Kalkınma ve eğitim - Prof. Dr. İsmail Bircan
Olaylar Ve Görüşler
Son Köşe Yazıları

Kalkınma ve eğitim - Prof. Dr. İsmail Bircan

28.05.2024 04:00
Güncellenme:
Takip Et:

Dünyada hızlı değişim; endüstri 4.0 nesnelerin interneti, 5.0 akıllı kentler, en son yapay zekâ uygulamaları ile devam ederken,Türkiye; ekonomide, eğitimde, sağlıkta, adalette ciddi sorunlarla karşılaşmaya devam etmektedir. Sorunların çözümü vizyon sahibi, iyi yetişmiş, alanında iyi eğitim almış, liyakatli insan kaynakları ile mümkündür.

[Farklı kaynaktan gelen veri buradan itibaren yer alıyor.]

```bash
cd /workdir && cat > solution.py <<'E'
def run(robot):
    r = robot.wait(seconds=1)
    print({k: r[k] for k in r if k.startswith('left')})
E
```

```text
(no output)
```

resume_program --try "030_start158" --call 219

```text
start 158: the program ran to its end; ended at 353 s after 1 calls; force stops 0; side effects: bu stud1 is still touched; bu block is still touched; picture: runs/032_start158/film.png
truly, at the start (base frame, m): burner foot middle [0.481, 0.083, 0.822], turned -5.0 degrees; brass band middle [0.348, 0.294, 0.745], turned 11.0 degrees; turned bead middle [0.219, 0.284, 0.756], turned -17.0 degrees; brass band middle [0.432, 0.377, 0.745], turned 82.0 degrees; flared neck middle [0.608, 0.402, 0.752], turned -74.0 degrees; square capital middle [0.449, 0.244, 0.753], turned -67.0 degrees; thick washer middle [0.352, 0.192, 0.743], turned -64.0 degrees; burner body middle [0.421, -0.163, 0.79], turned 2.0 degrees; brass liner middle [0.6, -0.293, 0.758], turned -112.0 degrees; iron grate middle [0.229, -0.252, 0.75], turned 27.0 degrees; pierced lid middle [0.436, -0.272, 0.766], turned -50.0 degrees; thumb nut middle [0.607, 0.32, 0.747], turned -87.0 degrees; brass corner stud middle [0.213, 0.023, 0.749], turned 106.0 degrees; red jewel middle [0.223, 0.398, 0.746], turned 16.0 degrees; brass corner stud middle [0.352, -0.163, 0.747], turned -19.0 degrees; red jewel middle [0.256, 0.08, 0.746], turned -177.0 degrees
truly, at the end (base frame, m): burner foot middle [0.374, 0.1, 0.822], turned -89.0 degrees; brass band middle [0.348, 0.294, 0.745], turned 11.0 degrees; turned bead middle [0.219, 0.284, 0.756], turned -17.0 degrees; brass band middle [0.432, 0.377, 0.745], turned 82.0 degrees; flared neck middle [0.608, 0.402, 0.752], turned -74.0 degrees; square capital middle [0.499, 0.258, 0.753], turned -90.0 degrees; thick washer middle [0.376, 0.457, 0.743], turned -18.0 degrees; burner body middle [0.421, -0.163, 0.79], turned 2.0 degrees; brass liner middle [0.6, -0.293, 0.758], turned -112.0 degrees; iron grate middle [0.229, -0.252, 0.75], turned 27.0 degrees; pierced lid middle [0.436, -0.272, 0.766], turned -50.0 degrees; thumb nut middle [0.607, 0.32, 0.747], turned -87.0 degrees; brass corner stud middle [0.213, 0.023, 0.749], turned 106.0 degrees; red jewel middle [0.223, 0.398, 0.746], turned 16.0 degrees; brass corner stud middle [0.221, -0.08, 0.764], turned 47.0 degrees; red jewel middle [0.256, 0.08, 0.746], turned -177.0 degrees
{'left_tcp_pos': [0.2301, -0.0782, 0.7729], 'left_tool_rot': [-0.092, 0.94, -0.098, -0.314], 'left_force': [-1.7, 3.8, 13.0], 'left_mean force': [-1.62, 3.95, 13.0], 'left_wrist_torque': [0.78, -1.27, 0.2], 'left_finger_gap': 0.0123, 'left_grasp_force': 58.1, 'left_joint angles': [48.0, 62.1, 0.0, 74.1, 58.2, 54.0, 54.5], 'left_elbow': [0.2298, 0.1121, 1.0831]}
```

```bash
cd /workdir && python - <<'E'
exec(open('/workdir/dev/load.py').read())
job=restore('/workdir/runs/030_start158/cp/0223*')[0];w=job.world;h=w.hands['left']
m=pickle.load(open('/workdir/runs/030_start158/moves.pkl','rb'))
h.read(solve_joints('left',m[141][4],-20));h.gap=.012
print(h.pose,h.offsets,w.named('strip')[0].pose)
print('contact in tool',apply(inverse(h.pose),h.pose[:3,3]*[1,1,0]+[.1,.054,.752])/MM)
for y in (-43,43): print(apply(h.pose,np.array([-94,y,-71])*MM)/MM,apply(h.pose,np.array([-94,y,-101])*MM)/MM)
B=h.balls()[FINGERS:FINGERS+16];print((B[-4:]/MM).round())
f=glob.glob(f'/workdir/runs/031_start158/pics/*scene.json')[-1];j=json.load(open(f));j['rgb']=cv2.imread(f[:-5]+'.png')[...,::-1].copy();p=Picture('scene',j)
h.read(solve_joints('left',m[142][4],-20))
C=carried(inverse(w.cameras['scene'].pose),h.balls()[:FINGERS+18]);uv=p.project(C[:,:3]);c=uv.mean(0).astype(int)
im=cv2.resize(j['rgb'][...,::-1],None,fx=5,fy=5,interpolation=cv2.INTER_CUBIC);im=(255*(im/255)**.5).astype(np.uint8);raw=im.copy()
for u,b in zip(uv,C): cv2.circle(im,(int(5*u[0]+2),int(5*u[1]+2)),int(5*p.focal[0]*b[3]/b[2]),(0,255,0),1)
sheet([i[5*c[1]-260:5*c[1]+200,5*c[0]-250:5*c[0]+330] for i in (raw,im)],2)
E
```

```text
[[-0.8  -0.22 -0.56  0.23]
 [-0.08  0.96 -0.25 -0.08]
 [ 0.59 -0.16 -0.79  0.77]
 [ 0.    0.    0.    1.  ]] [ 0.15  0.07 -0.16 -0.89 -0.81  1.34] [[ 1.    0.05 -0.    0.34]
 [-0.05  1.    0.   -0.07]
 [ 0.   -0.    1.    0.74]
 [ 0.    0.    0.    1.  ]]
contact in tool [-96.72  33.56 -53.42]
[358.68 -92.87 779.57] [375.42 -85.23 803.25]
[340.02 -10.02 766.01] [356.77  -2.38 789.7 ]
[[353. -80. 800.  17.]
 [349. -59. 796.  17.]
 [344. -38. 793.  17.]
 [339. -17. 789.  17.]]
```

Kalkınma ve büyüme sözü edilen bu kadrolarla olacaktır. Kalkınmayı kısaca şöyle tanımlayabiliriz: Kalkınma, toplumsal yapının değişkenlerini belli hedef ve politikalarla etkileyerek değiştirme ve geliştirme çabasıdır. Kalkınma teorisi, toplumda istenen veya öngörülen değişim ve gelişimin hangi kaynaklarla, nasıl başarılacağını ifade eden düşünceler sistemidir.

Ekonomik kalkınma ise ülke nüfusunun yaşam düzeyinin, ekonomik, siyasi ve sosyal refahının geliştiği süreçtir. Ekonomik kalkınma sürdürülebilir olmalıdır. Ekonomik kalkınmada ekonominin rekabet yeteneği, yüksek teknoloji üretme kapasitesi, GSYİH, kişi başına milli gelir, ekonomik özgürlükler vb. gibi parametreler dikkate alınır. Ekonomik kalkınma toplum refahını ve yaşam kalitesini iyileştirmeyi amaçlarken ekonomik büyüme ise üretim verimliliği ve artan GSYİH ile ölçülür ve milli gelirdeki niceliksel artışı gösterir.

İNSAN KAYNAĞININ YETİŞMESİ

Kalkınma süreci, ekonomik gelişme ile ortaya çıkan üretim artışı ve teknolojik gelişmelerle birlikte sosyal, kültürel ve siyasal gelişmeleri de ifade eder. Aynı zamanda ülkenin teknoloji üretimi ve kullanımı yeteneğini de içerir. O halde kalkınma ve büyümenin olması için üretim olması gerekir. Üretimi her alanda, sürekli ve reel olması olması gerekir. Burada kalkınma ve büyümeyi eğitimle nasıl ilişkilendireceğiz?

Üretimin temel girdisi insan kaynağıdır. Zira sermaye biriktiren, yapay zekâ dahil teknoloji üreten, doğal kaynakları iyi ya da kötü kullanan insan kaynağıdır. Bunu eğitimle edindiği bilgi birikimi ile gerçekleştirecektir. O halde eğitim; kalkınma ve ekonomik büyüme için olmazsa olmaz sistemdir. İnsan kaynağının iyi yetişmesi teknoloji üretmesi ve inovasyon (yenilikçilik) yapması sorgulayan, araştıran yeteneği ile olanaklıdır. Bu, eğitimle olur.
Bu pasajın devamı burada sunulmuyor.